This treaty, along with the Security Treaty signed that same year, is said to mark the beginning of the "San Francisco System", this term, coined by historian John Dower, signifies the effects of Japan's relationship with the United States and its role in the international arena as determined by these two treaties and is used to discuss the ways in which these effects have governed Japan's post-war history.
Contents |
[edit] Attending countries
Argentina, Australia, Belgium, Bolivia, Brazil, Cambodia, Canada, Chile, Colombia, Costa Rica, Cuba, Czechoslovakia, Dominican Republic, Ecuador, Egypt, El Salvador, Ethiopia, France, Greece, Guatemala, Haiti, Honduras, Indonesia, Iran, Iraq, Laos, Lebanon, Liberia, Luxembourg, Mexico, The Netherlands, New Zealand, Nicaragua, Norway, Pakistan, Panama, Paraguay, Peru, The Philippines, Poland, Saudi Arabia, the Soviet Union, Sri Lanka, South Africa, Syria, Turkey, the United Kingdom, the United States, Uruguay, Venezuela, Vietnam, and Japan.

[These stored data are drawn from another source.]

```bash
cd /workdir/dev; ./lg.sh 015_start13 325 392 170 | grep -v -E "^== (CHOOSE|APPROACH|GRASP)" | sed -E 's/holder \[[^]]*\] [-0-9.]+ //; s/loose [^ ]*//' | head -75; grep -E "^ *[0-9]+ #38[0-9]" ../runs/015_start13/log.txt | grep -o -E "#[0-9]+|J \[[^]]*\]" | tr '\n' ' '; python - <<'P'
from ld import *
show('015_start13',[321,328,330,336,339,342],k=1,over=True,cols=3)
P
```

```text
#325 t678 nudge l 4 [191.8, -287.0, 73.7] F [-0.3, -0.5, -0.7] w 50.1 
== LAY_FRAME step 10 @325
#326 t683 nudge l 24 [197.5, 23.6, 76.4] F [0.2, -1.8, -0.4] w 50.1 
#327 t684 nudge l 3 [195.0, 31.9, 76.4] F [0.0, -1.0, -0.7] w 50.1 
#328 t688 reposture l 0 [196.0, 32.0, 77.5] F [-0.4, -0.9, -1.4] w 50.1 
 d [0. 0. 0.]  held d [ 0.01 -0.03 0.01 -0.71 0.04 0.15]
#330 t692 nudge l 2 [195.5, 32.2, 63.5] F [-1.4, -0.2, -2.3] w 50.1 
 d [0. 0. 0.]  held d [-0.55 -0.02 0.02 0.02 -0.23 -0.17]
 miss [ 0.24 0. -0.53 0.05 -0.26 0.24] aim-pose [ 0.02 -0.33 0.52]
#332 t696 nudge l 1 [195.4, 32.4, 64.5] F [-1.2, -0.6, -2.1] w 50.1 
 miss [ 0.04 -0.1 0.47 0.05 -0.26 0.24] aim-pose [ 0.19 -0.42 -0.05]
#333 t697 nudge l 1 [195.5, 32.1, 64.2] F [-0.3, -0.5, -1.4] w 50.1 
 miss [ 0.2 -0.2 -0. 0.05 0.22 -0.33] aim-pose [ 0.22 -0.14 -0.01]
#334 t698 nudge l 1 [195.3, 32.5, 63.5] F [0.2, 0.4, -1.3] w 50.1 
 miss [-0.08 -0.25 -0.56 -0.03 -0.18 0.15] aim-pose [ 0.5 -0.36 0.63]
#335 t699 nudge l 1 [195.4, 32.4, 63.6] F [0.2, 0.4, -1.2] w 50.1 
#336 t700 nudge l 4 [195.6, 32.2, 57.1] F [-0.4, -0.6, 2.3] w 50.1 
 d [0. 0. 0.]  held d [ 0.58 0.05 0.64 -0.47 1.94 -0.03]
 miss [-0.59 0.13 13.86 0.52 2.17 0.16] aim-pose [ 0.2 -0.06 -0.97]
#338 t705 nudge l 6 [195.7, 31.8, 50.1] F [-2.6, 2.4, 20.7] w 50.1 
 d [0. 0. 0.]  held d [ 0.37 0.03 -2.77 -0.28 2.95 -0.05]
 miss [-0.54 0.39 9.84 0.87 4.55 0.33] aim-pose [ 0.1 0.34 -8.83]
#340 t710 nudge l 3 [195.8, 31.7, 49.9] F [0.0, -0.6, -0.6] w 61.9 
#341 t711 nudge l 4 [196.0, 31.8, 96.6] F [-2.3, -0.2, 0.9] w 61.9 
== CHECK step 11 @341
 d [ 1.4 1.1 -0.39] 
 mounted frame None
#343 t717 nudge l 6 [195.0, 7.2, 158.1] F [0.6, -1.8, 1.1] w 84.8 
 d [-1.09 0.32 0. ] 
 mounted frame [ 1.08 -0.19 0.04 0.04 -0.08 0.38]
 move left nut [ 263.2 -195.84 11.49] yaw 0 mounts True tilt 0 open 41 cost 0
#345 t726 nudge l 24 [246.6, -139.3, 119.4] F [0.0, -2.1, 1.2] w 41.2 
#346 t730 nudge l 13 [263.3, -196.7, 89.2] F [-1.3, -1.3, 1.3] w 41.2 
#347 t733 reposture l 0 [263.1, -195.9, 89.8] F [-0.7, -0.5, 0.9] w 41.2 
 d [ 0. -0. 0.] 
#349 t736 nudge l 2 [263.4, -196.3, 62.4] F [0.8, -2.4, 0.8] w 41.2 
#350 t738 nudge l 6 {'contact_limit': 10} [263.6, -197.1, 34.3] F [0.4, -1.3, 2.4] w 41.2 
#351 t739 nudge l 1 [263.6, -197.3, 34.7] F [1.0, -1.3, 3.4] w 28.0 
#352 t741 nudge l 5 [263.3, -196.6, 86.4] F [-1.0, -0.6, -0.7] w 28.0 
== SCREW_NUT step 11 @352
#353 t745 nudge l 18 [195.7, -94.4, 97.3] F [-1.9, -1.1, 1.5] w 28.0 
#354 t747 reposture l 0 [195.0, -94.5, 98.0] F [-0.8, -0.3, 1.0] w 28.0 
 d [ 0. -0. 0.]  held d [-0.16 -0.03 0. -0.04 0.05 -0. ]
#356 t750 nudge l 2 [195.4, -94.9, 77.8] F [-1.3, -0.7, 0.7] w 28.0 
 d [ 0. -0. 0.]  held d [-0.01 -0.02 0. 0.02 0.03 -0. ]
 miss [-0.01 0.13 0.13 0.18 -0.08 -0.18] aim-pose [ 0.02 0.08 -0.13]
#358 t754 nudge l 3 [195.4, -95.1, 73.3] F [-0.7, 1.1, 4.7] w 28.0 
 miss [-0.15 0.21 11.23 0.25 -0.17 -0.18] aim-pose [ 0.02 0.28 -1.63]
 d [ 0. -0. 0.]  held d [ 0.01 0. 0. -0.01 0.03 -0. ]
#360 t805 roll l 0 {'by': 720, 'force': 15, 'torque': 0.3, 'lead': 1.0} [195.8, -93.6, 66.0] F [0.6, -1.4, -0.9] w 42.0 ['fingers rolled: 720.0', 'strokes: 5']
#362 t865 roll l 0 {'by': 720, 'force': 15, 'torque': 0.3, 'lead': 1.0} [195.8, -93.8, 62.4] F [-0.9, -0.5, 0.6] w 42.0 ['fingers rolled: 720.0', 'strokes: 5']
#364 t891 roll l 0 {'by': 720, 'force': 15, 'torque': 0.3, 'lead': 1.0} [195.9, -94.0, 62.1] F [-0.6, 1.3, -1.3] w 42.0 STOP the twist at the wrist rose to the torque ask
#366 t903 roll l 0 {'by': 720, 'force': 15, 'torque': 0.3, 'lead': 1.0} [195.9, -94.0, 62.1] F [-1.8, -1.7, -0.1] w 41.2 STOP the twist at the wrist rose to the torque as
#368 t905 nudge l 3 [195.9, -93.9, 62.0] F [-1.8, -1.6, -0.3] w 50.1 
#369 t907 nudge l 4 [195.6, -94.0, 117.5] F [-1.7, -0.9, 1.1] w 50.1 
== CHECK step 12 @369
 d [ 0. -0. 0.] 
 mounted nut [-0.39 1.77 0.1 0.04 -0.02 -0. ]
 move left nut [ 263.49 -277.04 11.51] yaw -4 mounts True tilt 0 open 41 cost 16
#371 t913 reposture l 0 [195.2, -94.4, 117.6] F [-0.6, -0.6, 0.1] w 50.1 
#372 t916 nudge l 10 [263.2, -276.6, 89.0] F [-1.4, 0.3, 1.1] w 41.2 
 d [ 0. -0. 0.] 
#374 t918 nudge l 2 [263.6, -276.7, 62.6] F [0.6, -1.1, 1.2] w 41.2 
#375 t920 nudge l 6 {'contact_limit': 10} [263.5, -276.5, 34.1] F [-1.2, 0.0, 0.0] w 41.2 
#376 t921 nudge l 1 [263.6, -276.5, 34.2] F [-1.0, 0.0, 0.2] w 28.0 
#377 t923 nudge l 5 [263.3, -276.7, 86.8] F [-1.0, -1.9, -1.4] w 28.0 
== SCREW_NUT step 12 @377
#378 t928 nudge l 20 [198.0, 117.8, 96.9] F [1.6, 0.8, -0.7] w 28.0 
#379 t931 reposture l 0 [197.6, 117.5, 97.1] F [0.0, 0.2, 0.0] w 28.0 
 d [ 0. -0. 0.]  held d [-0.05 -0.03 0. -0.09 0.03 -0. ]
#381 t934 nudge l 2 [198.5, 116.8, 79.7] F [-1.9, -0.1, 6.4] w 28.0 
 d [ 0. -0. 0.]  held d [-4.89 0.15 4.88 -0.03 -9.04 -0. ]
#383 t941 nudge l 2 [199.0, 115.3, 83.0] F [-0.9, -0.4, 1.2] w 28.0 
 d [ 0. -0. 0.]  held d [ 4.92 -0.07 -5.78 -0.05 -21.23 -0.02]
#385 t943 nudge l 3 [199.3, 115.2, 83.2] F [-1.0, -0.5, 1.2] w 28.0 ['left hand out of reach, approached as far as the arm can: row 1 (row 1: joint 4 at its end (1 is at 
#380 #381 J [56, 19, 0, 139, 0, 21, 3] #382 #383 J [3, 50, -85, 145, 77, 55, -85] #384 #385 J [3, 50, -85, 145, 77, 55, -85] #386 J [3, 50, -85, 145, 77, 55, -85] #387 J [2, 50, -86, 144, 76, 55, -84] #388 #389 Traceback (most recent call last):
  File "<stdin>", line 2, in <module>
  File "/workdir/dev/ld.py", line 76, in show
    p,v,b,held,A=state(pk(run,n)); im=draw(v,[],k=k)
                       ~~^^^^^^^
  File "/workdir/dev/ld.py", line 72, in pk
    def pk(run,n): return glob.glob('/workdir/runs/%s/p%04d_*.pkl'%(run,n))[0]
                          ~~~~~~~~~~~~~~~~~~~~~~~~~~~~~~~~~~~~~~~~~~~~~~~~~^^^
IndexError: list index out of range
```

Burma, India and Yugoslavia were also invited, but did not participate.[2] Neither the Republic of China in Taiwan nor the People's Republic of China in Mainland China were invited because of the Chinese Civil War and the controversy over which government was legitimate, and as a consequence of U.S.-U.K. disagreement over the Chinese participation, neither North Korea nor South Korea were invited.[3] Italy was not invited either, notwithstanding the fact that the anti-fascist Badoglio cabinet had issued a formal declaration of war to Japan on July 14, 1945, just a few weeks before the end of the war.[4] Pakistan was a state that had not existed at the time of the war, but was invited since it was one of the sucessor states of British India; which was a major combatant against Japan.
[edit] Soviet Union's opposition to the Treaty
The Soviet Union took part in the San Francisco conference and the Soviet delegation was led by the Soviet Deputy Foreign Minister Andrei Gromyko. From the start of the conference the Soviet Union expressed vigorous and vocal opposition to the draft treaty text prepared by the U.S. and Great Britain. The Soviet delegation made several unsuccessful procedural attempts to stall the proceedings.[5] The Soviet Union's objections were detailed in a lengthy September 8, 1951 statement by Gromyko.[6] The statement contained a number of Soviet Union's claims and assertions: that the treaty did not provide any guarantees against the rise of the Japanese militarism; that the Communist China was not invited to participate despite being one of the main victims of the Japanese aggression; that the Soviet Union was not properly consulted when the treaty was being prepared; that the treaty sets up Japan as an American military base and draws Japan into a military coalition directed against the Soviet Union; that the treaty was in effect a Separate Peace Treaty; that the draft treaty violated the rights of China to Taiwan and several other islands; that several Japanese islands were ceded by the treaty to the United States despite the U.S. having no legitimate claim to them; that the draft treaty, in violation of the Yalta agreement, did not recognize the Soviet Union's sovereignty over South Sakhalin and the Kuril Islands; and other objections.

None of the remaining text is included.